In 1975, Suschitzky shot The Rocky Horror Picture Show, a comedy musical film that, while initially unsuccessful, has since become a massive cult film, with regular midnight screenings attended by dedicated, cosplaying fans. He shot the 1977 biopic Valentino for director Ken Russell, for which he received a nomination for a BAFTA Film Award for Best Cinematography. Three years later, he would lens the second entry in the long-running Star Wars film series, The Empire Strikes Back, widely considered to be the best in the series.

Suschitzky replaced Mark Irwin as David Cronenberg's regular director of photography after Irwin left Dead Ringers during pre-production.

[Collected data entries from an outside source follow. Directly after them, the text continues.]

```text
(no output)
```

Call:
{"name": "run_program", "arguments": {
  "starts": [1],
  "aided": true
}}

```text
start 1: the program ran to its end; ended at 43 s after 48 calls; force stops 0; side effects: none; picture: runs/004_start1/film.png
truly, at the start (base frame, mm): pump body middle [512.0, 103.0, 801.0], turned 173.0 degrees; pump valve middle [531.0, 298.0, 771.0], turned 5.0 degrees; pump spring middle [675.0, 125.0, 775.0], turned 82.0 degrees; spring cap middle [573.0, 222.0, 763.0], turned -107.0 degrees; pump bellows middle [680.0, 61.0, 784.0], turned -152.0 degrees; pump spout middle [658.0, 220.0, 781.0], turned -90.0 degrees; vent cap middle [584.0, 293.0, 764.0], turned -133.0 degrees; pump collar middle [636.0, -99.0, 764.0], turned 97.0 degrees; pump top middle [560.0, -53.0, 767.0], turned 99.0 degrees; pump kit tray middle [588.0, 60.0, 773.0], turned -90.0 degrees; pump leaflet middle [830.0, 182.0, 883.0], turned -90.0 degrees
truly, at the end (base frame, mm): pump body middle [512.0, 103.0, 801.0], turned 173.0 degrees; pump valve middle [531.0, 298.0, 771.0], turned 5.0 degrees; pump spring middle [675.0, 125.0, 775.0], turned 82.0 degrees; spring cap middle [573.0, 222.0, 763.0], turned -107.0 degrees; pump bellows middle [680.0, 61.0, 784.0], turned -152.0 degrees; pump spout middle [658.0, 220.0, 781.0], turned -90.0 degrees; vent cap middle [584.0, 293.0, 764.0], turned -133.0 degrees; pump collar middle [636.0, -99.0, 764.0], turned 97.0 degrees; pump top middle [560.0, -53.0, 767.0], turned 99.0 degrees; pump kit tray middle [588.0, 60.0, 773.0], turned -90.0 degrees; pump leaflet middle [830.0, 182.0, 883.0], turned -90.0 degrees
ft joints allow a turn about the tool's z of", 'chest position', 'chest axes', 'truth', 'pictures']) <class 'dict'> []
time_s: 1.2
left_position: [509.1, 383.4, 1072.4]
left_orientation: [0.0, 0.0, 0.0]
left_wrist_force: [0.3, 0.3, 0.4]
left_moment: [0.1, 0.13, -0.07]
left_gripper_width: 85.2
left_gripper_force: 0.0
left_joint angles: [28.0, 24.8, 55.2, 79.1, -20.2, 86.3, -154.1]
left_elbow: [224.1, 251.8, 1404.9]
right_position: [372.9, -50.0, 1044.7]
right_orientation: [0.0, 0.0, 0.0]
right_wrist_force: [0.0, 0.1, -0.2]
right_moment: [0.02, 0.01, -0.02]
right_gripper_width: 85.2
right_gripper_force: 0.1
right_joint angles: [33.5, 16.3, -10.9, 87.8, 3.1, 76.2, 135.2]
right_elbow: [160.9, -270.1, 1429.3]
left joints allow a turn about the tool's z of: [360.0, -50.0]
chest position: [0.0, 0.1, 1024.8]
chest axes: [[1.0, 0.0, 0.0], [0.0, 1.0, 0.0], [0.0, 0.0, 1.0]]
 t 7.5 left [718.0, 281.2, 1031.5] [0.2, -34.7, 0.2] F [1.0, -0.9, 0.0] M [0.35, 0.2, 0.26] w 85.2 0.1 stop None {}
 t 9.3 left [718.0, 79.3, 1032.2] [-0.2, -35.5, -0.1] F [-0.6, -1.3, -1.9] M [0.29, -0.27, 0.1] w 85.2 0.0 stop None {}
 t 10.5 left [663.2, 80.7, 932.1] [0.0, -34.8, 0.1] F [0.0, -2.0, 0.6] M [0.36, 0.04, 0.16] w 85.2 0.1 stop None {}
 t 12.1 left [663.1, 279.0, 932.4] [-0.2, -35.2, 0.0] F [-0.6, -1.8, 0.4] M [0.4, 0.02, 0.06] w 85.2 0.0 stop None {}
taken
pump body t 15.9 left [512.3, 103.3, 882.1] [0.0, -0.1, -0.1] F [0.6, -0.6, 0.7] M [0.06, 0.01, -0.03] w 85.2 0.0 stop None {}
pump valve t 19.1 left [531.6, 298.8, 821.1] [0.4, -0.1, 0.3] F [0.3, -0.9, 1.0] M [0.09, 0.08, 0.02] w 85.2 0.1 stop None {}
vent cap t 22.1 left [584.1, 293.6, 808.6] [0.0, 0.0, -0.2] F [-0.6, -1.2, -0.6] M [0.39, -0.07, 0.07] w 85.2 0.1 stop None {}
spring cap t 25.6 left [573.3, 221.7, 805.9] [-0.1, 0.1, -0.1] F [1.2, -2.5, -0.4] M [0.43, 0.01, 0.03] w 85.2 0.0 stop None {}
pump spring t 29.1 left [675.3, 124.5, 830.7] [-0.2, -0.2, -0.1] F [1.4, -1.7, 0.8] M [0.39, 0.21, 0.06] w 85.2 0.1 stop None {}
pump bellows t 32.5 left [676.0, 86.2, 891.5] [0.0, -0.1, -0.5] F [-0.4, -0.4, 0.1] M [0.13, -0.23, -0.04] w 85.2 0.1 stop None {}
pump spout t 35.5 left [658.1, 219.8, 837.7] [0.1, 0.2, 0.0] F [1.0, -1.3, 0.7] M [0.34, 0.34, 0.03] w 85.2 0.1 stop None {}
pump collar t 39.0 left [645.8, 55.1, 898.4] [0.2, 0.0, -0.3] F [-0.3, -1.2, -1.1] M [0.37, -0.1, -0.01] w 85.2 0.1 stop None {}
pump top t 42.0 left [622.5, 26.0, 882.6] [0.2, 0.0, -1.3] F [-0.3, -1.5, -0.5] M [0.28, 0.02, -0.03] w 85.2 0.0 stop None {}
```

Their collaboration lasted until 2014, with Maps to the Stars, with Douglas Koch replacing Suschitzky as Cronenberg's regular in 2022.

==Filmography==

===Feature film===

| Year | Title | Director | Notes |
| 1964 | It Happened Here | Kevin Brownlow Andrew Mollo | With Kevin Brownlow |
| 1966 | The Christmas Tree | Jim Clark |  |
| 1967 | Privilege | Peter Watkins |  |
| Charlie Bubbles | Albert Finney |  |
| 1968 | A Midsummer Night's Dream | Peter Hall |  |
| 1969 | Lock Up Your Daughters! | Peter Coe |  |
| The Gladiators | Peter Watkins |  |
| A Touch of Love | Waris Hussein |  |
| 1970 | Leo the Last | John Boorman |  |
| Figures in a Landscape | Joseph Losey | With Henri Alekan and Guy Tabary |
| 1971 | Melody | Waris Hussein |  |
| 1972 | The Pied Piper | Jacques Demy |  |
| Henry VIII and his Six Wives | Waris Hussein |  |
| 1973 | That'll Be the Day | Claude Whatham |  |
| 1975 | All Creatures Great and Small |  |
| The Rocky Horror Picture Show | Jim Sharman |  |
| Lisztomania | Ken Russell |  |
| 1977 | Valentino |  |
| 1980 | The Empire Strikes Back | Irvin Kershner |  |
| 1983 | Krull | Peter Yates |  |
| 1984 | Falling in Love | Ulu Grosbard |  |
| 1988 | In Extremis | Olivier Lorsac |  |
| Dead Ringers | David Cronenberg | 1st collaboration with Cronenberg |
| 1990 | Where the Heart Is | John Boorman |  |
| 1991 | Un homme et deux femmes | Valérie Stroh |  |
| Naked Lunch | David Cronenberg |  |
| 1992 | The Public Eye | Howard Franklin |  |
| 1993 | The Vanishing | George Sluizer |  |
| M. Butterfly | David Cronenberg |  |
| 1994 | Immortal Beloved | Bernard Rose |  |
| 1996 | Mars Attacks! | Tim Burton |  |
| Crash | David Cronenberg |  |
| 1998 | The Man in the Iron Mask | Randall Wallace |  |
| 1999 | eXistenZ | David Cronenberg |  |
| 2000 | Red Planet | Antony Hoffman |  |
| 2002 | Spider | David Cronenberg |  |
| 2005 | A History of Violence |  |
| Shopgirl | Anand Tucker |  |
| 2006 | The Stone Council | Guillaume Nicloux |  |
| 2007 | Eastern Promises | David Cronenberg |  |
| 2011 | A Dangerous Method |  |
| 2012 | Cosmopolis |  |
| 2013 | After Earth | M. Night Shyamalan |  |
| 2014 | Maps to the Stars | David Cronenberg |  |
| 2015 | Tale of Tales | Matteo Garrone |  |

===Television===

| Year | Title | Director | Notes |
|---|---|---|---|
| 1961 | Mächte des Glaubens | Peter von Zahn | Episode "Das Judentum" |
| 1993 | Fallen Angels | Tom Hanks Tom Cruise | Episodes "I'll Be Waiting" and "The Frightening Frammis" |

TV movies

| Year | Title | Director | Notes |
| 1966 | The War Game | Peter Watkins | Uncredited |
| Francis Bacon Fragments of a Portrait | Michael Gill | Documentary film |

==Awards and recognition==

| Year | Award | Category | Title | Result |
| 1977 | BAFTA Awards | Best Cinematography | Valentino | Nominated |
| 1988 | Canadian Screen Awards | Best Cinematography | Dead Ringers | Won |
| 1991 | Naked Lunch | Won |
| 1996 | Crash | Won |
| 2007 | Eastern Promises | Won |
| 2015 | Accademia del Cinema Italiano | Best Cinematography | Tale of Tales | Won |

Suschitzky is also featured in the book Conversations with Cinematographers, published by Scarecrow Press.

In 2015 he was selected to be a member of the jury for the Critics' Week section of the 2015 Cannes Film Festival.